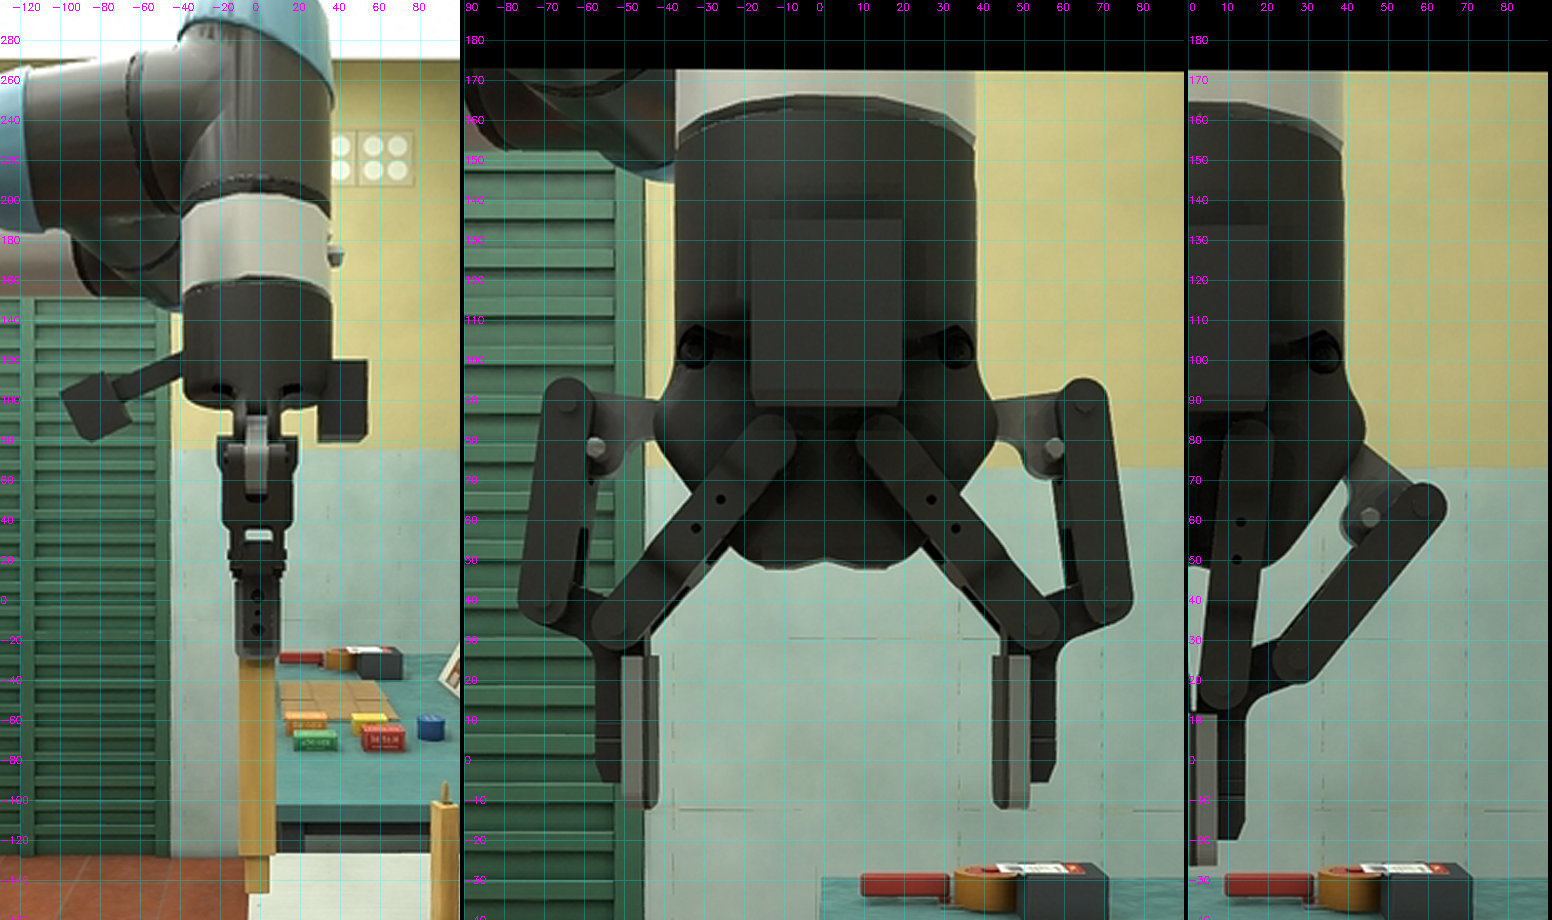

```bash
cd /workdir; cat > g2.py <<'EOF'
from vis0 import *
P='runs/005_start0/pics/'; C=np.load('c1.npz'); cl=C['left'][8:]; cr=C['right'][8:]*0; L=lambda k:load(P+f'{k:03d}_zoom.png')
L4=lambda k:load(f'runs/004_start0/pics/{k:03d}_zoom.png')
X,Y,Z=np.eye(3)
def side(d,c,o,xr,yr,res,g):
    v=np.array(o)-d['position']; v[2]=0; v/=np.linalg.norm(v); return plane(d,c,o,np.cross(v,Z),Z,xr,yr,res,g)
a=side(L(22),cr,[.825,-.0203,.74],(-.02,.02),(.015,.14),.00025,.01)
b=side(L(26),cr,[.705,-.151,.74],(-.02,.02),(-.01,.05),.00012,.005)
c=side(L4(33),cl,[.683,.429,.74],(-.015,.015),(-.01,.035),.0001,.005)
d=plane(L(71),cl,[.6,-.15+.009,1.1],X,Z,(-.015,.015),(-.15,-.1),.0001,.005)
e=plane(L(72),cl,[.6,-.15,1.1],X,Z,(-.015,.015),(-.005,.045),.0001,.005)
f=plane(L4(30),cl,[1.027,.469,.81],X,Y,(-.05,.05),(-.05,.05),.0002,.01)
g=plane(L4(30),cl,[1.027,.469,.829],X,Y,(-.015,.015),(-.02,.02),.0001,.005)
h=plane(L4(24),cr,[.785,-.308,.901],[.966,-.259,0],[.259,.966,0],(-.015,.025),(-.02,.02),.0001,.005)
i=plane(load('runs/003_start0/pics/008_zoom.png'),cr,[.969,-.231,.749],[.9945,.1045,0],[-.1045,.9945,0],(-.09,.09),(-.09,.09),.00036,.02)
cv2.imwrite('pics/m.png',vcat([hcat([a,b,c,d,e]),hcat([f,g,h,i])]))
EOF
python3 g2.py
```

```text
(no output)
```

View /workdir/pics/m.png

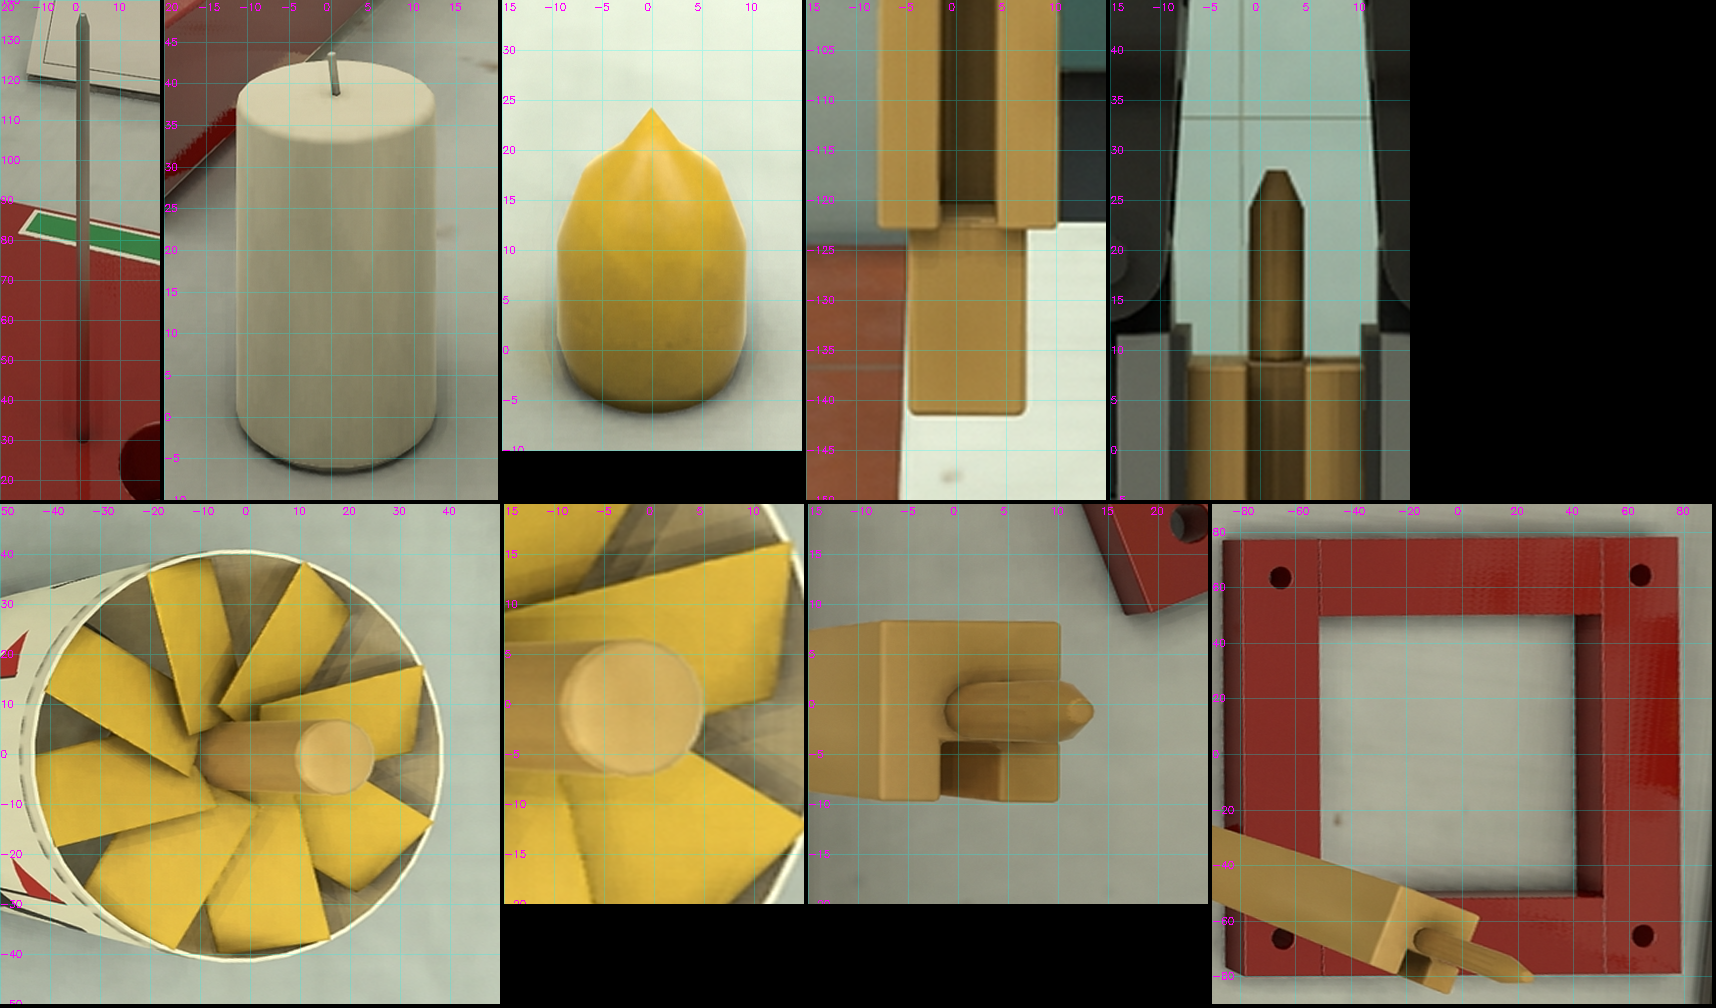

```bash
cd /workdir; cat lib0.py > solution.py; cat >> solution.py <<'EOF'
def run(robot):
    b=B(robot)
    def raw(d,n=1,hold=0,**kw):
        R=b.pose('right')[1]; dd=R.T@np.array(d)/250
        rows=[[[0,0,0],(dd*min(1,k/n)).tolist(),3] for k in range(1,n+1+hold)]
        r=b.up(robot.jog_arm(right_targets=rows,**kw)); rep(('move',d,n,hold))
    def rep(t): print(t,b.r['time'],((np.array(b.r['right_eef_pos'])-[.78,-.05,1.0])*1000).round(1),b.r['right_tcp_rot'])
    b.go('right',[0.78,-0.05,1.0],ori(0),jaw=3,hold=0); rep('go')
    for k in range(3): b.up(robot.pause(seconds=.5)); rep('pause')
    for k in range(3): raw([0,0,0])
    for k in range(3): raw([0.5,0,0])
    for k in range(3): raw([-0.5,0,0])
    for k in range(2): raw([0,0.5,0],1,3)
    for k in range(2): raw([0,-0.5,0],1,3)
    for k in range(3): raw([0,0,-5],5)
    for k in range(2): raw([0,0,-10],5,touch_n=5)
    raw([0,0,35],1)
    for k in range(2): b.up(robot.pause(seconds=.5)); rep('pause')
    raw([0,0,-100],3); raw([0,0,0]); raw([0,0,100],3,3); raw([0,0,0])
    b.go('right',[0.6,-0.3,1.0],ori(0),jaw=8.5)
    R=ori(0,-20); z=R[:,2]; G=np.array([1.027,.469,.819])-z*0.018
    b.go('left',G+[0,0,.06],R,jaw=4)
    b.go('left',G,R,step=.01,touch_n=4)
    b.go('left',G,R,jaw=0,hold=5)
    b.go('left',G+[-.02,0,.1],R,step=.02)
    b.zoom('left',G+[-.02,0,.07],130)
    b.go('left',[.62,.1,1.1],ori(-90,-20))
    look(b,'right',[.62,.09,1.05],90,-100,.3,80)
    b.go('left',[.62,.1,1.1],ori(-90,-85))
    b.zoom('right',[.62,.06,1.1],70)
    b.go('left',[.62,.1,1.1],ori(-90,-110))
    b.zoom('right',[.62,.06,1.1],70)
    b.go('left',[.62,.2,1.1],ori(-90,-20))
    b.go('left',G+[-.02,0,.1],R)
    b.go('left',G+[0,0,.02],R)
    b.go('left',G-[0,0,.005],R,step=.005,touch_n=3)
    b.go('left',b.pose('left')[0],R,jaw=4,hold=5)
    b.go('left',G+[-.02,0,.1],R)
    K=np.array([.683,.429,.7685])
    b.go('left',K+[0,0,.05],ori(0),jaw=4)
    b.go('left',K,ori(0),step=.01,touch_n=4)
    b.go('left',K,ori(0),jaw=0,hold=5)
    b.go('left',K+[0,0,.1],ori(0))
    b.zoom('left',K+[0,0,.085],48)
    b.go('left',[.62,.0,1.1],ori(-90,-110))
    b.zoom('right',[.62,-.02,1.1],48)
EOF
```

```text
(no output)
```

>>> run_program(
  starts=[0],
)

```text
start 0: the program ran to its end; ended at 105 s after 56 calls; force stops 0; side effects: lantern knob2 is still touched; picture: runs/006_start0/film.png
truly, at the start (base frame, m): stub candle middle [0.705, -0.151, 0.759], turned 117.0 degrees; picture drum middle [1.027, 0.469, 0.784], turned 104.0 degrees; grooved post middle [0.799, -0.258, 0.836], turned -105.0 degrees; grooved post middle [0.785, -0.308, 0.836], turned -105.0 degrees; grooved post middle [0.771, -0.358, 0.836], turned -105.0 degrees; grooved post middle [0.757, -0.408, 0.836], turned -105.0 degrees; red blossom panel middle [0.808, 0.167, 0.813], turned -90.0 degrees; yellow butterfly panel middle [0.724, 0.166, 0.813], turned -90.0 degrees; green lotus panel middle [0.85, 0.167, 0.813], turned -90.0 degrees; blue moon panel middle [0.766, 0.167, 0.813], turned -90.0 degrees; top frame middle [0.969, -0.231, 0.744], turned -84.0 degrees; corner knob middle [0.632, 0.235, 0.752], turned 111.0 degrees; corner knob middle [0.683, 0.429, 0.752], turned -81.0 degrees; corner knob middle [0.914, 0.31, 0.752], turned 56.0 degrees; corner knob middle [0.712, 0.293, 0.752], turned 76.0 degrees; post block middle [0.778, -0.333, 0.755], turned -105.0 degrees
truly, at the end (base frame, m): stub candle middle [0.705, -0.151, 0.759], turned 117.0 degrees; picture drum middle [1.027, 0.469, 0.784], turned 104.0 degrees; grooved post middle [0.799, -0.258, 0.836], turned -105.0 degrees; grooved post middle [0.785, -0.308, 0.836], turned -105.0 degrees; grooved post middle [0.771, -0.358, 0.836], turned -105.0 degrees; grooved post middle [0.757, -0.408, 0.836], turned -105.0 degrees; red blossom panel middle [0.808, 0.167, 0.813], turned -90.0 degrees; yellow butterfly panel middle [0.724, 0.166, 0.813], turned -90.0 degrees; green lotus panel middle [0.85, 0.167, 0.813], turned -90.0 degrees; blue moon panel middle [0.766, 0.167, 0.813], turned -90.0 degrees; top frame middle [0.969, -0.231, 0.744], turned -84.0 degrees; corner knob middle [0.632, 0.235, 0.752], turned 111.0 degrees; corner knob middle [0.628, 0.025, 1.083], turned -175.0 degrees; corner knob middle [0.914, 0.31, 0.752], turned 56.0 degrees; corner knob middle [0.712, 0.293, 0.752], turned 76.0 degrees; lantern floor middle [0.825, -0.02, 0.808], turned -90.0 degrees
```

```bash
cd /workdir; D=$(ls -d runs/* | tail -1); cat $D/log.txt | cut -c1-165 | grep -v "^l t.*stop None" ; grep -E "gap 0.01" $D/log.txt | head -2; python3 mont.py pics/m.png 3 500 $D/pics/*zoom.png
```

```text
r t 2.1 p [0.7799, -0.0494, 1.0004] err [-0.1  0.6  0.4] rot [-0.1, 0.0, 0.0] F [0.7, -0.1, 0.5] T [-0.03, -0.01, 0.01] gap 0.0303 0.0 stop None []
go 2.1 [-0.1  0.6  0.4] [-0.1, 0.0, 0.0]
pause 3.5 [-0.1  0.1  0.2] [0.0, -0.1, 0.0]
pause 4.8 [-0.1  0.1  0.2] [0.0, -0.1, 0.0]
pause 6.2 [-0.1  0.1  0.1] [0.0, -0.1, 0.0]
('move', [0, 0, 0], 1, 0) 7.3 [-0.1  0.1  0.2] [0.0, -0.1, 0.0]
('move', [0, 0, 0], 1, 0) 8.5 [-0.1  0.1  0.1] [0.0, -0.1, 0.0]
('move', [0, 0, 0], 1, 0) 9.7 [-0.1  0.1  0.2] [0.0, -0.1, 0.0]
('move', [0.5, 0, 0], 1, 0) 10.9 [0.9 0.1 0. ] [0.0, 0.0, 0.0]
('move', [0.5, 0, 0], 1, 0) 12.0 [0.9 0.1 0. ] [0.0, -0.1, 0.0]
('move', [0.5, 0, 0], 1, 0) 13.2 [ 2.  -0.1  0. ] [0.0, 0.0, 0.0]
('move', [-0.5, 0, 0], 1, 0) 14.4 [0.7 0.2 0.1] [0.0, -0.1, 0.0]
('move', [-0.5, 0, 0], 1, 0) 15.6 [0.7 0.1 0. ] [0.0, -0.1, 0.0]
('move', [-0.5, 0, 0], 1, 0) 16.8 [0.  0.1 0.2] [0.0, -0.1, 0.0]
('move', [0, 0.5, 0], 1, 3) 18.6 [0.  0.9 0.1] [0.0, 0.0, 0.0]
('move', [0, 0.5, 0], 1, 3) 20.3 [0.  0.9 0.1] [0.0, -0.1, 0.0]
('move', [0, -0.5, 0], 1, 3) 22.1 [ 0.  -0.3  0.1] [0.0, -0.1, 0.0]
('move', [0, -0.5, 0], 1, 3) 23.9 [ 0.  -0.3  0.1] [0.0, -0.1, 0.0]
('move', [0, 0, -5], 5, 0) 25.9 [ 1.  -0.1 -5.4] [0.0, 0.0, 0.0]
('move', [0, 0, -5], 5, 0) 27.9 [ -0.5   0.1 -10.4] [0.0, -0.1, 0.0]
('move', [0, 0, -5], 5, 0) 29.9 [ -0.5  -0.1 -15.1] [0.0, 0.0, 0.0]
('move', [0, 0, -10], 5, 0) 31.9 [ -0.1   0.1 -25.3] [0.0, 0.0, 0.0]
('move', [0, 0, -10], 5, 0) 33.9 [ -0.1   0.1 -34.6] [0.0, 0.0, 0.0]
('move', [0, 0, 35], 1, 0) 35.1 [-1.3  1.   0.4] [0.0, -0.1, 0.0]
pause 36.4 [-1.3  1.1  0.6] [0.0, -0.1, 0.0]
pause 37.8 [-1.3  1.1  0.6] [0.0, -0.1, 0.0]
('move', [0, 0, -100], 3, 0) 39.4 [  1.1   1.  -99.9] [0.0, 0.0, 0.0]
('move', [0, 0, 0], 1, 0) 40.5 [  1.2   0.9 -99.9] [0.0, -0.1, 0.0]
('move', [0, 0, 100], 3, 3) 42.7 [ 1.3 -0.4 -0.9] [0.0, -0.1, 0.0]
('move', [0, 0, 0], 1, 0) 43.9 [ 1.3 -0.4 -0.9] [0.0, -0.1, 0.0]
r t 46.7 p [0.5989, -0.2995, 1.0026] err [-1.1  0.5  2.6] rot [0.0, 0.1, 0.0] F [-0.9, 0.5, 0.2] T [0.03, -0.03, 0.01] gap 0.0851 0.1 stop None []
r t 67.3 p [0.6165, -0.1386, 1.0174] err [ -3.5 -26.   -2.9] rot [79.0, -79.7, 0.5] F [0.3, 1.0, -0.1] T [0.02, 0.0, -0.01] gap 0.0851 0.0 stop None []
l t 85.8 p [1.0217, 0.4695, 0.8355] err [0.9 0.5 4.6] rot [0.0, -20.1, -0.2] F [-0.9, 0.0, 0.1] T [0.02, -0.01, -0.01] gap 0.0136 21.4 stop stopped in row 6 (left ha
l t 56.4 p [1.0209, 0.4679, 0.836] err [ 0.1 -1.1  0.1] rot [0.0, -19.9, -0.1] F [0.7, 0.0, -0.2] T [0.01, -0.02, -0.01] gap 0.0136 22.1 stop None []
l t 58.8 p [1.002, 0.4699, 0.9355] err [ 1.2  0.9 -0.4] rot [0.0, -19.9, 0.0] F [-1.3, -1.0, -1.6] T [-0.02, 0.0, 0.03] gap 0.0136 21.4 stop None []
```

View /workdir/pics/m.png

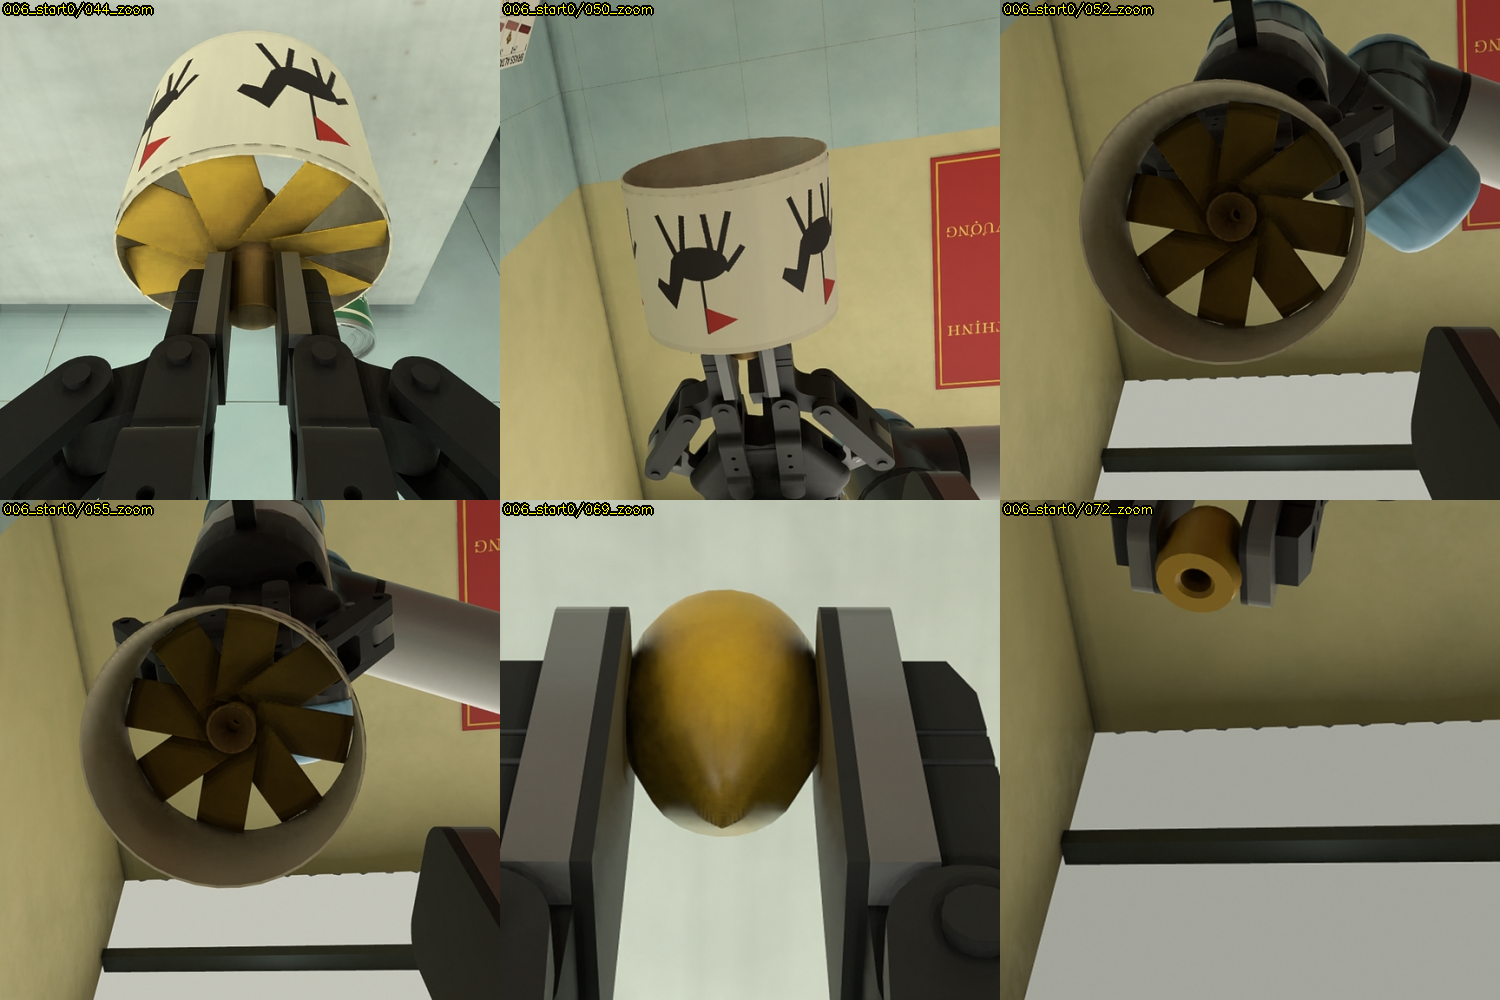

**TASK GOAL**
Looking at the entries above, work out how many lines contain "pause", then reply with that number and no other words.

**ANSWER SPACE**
7